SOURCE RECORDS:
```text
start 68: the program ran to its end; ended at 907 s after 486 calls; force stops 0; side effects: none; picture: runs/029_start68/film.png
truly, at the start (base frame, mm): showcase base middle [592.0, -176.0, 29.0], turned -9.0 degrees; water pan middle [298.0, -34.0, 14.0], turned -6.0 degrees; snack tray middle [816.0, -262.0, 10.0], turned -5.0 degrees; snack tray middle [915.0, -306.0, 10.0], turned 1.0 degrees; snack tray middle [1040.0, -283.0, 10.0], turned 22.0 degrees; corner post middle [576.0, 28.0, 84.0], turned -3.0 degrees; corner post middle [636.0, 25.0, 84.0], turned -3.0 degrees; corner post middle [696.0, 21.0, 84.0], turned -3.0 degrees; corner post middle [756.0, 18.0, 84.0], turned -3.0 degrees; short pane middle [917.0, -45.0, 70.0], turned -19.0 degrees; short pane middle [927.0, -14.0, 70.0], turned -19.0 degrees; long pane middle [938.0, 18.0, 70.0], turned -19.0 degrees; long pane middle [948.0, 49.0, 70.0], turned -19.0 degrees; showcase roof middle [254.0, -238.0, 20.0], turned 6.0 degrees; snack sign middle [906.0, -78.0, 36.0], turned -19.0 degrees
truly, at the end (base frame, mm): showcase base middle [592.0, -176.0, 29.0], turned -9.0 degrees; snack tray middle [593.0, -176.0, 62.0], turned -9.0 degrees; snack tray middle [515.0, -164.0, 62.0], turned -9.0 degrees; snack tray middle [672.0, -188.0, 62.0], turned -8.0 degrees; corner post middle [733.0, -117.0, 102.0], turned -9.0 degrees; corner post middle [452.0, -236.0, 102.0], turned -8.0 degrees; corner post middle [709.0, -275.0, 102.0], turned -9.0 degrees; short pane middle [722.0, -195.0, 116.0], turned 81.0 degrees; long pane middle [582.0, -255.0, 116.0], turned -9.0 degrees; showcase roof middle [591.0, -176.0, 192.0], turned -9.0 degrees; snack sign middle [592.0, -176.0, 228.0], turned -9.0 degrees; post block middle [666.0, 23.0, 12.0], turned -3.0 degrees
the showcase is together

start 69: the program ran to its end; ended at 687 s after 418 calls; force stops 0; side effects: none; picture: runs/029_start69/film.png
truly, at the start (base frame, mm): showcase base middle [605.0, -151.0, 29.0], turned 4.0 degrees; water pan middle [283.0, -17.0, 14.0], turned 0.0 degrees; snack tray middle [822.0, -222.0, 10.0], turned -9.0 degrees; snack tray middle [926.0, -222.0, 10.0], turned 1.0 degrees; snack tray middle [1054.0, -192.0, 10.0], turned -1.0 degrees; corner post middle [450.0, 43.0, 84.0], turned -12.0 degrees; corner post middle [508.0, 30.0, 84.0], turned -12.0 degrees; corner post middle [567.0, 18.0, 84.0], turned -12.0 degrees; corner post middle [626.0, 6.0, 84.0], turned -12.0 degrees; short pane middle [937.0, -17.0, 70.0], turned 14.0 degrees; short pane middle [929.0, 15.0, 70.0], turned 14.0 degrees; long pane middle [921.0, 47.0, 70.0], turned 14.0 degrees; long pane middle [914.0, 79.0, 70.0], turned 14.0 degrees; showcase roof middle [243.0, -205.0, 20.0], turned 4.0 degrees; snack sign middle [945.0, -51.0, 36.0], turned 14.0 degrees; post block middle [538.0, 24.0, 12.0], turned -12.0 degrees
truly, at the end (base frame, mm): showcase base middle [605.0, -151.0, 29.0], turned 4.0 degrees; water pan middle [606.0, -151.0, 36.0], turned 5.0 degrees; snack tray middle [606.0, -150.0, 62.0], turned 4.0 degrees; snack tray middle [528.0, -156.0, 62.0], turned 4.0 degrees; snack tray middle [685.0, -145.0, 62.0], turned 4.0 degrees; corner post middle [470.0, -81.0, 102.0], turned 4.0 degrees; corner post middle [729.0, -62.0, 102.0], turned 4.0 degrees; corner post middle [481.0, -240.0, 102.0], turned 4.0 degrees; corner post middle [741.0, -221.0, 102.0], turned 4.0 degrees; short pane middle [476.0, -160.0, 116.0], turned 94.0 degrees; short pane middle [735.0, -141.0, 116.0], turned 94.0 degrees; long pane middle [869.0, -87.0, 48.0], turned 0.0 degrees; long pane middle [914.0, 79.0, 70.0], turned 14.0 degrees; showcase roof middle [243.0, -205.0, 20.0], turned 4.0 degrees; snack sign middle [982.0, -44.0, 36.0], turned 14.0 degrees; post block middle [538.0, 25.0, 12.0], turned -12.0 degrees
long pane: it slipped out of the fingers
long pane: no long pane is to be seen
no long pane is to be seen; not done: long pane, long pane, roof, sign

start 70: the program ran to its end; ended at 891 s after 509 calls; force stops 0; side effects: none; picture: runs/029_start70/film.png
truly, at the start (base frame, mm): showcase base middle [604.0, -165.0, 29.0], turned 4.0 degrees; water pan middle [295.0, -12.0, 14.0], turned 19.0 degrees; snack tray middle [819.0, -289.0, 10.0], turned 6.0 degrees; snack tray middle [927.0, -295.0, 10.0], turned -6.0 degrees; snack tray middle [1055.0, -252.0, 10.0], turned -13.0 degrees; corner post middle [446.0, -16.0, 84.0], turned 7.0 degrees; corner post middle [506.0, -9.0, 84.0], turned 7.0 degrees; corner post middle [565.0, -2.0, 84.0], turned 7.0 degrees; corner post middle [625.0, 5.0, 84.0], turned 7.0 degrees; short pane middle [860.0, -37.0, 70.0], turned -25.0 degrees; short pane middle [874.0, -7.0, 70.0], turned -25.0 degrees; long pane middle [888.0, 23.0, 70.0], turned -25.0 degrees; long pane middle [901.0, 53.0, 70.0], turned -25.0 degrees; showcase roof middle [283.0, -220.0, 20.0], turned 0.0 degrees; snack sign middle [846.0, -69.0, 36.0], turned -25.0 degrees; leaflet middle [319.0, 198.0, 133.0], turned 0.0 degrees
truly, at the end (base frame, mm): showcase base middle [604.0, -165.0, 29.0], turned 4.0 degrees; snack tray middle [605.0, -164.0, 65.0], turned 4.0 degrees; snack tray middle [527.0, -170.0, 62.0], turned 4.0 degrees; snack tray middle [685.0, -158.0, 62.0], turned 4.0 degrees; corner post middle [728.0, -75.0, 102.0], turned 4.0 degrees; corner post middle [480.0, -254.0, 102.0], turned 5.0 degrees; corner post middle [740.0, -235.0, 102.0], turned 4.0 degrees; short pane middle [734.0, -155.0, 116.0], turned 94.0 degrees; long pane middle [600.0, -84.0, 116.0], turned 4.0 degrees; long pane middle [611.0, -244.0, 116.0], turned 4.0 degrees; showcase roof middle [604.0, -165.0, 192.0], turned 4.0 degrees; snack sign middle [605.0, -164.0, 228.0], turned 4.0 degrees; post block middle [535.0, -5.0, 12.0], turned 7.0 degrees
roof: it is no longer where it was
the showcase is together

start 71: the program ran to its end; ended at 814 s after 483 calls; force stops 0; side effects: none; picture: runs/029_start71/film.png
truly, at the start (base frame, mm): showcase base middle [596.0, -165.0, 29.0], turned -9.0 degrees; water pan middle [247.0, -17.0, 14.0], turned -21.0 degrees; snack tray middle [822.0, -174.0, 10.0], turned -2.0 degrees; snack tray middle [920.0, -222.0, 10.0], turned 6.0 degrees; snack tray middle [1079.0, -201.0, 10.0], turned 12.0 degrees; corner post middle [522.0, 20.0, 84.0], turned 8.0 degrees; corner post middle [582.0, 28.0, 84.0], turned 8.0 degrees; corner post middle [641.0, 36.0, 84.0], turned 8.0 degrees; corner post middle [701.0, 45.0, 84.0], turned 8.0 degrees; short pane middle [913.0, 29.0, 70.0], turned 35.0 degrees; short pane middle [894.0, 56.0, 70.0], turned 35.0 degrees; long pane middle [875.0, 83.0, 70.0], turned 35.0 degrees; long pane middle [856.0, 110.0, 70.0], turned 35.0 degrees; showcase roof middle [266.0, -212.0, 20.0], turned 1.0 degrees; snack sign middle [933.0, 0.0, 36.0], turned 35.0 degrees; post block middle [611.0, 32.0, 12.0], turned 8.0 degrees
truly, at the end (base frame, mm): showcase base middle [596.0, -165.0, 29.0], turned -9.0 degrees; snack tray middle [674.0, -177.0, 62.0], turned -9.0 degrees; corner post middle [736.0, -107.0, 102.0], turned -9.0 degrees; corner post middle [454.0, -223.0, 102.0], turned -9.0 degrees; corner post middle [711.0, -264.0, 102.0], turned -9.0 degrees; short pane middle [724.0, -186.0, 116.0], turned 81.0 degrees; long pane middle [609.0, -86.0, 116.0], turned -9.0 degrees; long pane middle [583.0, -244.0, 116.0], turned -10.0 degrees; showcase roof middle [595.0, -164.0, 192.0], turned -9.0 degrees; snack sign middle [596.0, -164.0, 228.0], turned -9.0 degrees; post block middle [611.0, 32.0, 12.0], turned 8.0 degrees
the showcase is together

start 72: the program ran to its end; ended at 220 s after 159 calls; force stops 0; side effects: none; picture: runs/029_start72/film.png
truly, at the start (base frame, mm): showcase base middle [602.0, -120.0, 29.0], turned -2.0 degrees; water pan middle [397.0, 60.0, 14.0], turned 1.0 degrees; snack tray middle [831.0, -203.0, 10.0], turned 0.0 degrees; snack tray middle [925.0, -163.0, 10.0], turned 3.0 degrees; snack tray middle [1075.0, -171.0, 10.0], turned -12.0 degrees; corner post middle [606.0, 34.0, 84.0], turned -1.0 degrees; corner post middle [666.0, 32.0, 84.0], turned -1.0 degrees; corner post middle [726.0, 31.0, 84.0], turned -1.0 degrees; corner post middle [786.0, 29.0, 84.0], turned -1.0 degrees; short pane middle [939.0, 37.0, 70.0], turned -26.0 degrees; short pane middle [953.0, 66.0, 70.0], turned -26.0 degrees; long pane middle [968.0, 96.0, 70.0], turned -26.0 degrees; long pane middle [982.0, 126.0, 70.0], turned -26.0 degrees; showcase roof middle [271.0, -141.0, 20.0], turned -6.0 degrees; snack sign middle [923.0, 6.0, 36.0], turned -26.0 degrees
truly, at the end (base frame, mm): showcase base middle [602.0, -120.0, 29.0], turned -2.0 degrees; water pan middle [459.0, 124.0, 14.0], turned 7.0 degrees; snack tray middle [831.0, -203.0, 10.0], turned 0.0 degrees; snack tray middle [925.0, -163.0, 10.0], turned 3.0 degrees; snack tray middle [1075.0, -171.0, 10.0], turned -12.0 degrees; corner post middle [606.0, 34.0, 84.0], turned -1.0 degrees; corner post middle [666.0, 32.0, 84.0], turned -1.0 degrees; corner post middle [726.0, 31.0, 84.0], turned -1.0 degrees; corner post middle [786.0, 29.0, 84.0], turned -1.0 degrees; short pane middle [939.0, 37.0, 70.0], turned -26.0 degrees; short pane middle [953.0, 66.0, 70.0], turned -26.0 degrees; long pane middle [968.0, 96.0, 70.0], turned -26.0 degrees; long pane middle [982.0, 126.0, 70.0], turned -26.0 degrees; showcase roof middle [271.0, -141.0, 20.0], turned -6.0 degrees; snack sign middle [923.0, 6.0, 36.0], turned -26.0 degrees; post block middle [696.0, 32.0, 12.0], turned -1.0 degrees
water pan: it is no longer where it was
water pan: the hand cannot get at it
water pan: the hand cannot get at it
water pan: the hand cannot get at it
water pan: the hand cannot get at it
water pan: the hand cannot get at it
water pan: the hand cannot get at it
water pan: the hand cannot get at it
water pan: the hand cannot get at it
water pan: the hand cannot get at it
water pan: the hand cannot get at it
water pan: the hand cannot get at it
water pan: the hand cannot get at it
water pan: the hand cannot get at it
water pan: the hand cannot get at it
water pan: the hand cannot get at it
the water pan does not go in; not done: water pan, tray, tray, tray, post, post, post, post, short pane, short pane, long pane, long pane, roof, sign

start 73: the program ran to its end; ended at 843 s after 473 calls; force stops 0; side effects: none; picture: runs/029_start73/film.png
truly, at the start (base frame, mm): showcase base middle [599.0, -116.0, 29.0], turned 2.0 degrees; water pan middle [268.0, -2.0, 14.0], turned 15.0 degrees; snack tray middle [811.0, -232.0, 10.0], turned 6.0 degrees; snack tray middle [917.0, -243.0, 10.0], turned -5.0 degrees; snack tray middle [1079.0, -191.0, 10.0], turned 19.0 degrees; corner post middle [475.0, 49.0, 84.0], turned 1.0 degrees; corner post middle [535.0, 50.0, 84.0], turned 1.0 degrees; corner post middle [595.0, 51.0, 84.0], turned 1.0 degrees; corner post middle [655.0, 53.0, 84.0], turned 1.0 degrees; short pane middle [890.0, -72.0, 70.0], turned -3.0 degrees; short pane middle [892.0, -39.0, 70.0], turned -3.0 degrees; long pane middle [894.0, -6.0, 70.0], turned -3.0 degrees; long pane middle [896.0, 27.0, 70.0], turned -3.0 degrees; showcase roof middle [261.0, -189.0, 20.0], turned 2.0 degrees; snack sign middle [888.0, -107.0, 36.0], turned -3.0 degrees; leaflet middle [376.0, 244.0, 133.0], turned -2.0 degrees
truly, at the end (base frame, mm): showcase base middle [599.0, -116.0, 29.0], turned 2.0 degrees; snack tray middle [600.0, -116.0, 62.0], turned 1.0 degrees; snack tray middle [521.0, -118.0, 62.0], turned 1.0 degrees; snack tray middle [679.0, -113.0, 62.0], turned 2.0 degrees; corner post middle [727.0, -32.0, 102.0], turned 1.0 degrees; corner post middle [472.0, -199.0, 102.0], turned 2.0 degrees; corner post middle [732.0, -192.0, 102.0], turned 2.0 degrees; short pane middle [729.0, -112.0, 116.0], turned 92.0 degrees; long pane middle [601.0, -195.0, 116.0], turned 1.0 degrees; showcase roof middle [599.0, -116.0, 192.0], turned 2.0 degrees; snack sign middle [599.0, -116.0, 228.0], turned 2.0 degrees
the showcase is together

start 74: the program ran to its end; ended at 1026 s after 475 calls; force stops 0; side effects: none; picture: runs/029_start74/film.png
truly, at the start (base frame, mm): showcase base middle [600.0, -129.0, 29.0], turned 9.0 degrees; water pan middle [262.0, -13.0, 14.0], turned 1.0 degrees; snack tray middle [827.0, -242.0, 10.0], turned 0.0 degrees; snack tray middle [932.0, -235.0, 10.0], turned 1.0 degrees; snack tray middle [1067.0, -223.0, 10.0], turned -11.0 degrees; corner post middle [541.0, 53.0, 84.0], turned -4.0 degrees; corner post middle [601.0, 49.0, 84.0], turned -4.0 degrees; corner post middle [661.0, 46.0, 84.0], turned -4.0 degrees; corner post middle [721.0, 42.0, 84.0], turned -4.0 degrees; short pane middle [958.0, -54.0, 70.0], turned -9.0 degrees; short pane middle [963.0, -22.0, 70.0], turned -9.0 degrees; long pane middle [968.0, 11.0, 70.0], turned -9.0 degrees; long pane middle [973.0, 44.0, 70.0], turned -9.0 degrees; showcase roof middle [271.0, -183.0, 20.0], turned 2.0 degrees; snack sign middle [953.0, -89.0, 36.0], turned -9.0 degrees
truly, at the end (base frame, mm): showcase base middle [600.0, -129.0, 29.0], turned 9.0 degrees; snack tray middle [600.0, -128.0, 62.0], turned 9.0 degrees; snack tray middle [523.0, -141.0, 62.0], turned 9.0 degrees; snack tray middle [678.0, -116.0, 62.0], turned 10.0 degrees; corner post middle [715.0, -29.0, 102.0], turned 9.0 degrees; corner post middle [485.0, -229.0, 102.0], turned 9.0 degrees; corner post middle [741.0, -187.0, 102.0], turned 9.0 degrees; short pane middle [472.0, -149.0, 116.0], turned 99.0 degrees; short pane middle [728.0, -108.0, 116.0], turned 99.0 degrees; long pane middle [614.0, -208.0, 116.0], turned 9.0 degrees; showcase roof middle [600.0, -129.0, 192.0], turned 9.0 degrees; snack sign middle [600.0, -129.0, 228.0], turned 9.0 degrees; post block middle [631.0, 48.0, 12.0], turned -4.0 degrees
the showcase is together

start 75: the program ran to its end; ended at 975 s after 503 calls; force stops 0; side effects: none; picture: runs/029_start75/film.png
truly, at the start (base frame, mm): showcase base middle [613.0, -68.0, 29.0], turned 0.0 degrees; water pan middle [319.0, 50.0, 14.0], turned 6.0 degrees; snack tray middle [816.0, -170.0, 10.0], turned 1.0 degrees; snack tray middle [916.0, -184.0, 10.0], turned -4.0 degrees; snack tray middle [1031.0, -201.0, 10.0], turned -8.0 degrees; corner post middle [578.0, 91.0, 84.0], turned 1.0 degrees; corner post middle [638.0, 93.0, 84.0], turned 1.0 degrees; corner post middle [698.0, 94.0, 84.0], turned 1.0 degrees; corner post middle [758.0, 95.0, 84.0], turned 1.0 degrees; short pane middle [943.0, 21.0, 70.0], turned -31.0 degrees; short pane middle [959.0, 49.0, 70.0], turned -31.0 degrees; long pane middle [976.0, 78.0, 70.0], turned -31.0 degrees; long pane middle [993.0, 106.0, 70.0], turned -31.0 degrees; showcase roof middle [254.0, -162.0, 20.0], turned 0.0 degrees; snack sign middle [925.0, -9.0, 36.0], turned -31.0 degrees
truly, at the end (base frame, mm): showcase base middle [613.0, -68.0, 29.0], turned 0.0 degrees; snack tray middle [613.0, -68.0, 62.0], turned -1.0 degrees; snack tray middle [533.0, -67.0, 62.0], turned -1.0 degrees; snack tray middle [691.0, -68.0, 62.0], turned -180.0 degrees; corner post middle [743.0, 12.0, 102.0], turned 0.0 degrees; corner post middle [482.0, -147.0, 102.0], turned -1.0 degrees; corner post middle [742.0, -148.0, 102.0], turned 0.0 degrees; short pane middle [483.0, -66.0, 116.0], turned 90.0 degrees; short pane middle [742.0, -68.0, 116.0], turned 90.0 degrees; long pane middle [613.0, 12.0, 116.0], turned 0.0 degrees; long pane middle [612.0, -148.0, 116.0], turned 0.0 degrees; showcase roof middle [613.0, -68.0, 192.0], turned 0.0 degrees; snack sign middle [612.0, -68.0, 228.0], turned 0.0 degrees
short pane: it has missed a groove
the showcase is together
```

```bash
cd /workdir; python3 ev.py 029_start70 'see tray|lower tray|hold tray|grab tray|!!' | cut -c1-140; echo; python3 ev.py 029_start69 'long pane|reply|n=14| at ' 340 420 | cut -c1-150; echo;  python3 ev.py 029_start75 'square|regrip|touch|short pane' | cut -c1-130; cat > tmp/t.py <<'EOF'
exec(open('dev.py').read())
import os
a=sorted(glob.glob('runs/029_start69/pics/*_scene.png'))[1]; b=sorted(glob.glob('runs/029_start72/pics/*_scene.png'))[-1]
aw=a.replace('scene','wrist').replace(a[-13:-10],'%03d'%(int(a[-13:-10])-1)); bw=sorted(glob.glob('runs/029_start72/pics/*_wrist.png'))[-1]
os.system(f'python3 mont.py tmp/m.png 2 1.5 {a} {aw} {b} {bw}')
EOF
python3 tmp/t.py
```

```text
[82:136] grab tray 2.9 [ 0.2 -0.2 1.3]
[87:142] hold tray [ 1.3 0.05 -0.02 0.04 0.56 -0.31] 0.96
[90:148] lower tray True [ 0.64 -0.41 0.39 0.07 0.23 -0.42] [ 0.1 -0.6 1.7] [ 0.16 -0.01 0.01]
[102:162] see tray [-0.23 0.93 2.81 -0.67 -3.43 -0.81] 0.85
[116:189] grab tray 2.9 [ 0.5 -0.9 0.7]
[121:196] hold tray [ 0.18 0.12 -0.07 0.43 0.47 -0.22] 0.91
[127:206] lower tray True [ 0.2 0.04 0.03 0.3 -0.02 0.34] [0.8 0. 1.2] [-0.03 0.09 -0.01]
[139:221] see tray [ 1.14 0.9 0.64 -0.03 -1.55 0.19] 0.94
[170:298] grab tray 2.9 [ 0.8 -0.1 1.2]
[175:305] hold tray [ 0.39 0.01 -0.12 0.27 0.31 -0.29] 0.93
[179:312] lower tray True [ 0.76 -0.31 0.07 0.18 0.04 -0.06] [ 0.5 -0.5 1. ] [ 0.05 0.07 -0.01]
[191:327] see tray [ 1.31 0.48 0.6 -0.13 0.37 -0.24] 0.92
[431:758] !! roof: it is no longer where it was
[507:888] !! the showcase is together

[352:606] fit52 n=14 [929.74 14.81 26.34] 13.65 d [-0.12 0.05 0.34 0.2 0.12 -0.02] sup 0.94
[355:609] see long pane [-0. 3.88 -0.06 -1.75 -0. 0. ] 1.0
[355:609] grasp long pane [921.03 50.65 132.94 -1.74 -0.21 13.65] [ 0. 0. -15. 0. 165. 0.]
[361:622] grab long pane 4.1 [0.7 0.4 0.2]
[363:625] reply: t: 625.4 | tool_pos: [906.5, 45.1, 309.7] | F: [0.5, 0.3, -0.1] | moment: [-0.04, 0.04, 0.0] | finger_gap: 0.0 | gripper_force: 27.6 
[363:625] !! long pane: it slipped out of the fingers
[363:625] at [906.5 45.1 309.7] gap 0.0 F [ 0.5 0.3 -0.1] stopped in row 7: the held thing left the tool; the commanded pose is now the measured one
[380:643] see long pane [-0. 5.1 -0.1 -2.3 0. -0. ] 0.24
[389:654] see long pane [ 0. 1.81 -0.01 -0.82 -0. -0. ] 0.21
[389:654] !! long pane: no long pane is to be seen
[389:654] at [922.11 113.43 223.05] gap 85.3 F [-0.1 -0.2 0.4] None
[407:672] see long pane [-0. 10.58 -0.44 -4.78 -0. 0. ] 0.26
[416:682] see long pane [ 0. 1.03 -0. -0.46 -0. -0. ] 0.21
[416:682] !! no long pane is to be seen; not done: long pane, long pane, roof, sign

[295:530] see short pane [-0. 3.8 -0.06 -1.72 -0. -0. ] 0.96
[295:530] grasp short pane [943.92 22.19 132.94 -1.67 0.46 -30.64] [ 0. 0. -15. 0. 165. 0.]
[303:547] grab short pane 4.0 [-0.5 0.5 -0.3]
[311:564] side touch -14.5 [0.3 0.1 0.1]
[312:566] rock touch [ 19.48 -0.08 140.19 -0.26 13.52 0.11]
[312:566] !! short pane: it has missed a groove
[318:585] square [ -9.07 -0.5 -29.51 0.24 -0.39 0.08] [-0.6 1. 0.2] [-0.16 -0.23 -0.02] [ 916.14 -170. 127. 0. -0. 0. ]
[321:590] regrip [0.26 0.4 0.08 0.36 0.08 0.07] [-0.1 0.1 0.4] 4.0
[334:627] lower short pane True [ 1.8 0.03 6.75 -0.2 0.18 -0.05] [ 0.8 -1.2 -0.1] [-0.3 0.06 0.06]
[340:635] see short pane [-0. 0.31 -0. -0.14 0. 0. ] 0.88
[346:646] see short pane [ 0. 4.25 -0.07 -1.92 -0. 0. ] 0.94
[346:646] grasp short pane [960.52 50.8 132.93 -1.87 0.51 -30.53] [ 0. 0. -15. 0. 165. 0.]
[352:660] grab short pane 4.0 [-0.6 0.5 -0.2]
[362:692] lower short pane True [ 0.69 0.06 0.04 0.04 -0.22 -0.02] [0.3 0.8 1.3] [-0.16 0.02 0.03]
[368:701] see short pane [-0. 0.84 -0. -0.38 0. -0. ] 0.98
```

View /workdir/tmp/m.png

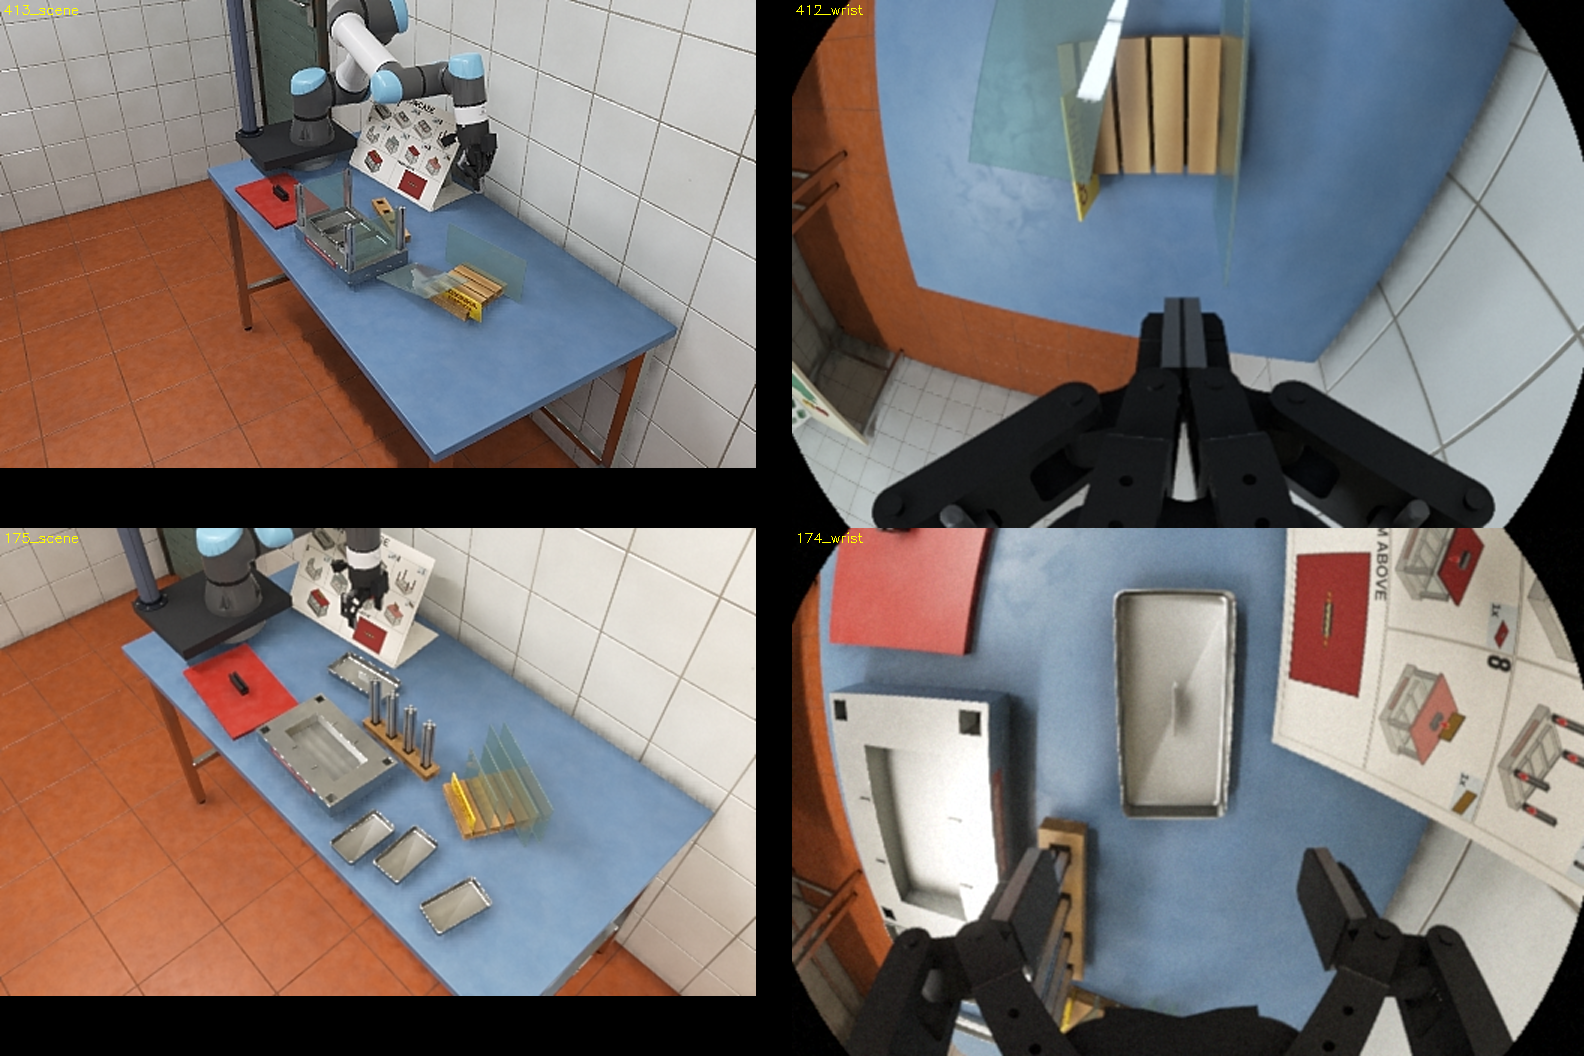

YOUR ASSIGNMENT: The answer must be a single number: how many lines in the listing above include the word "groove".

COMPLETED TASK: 2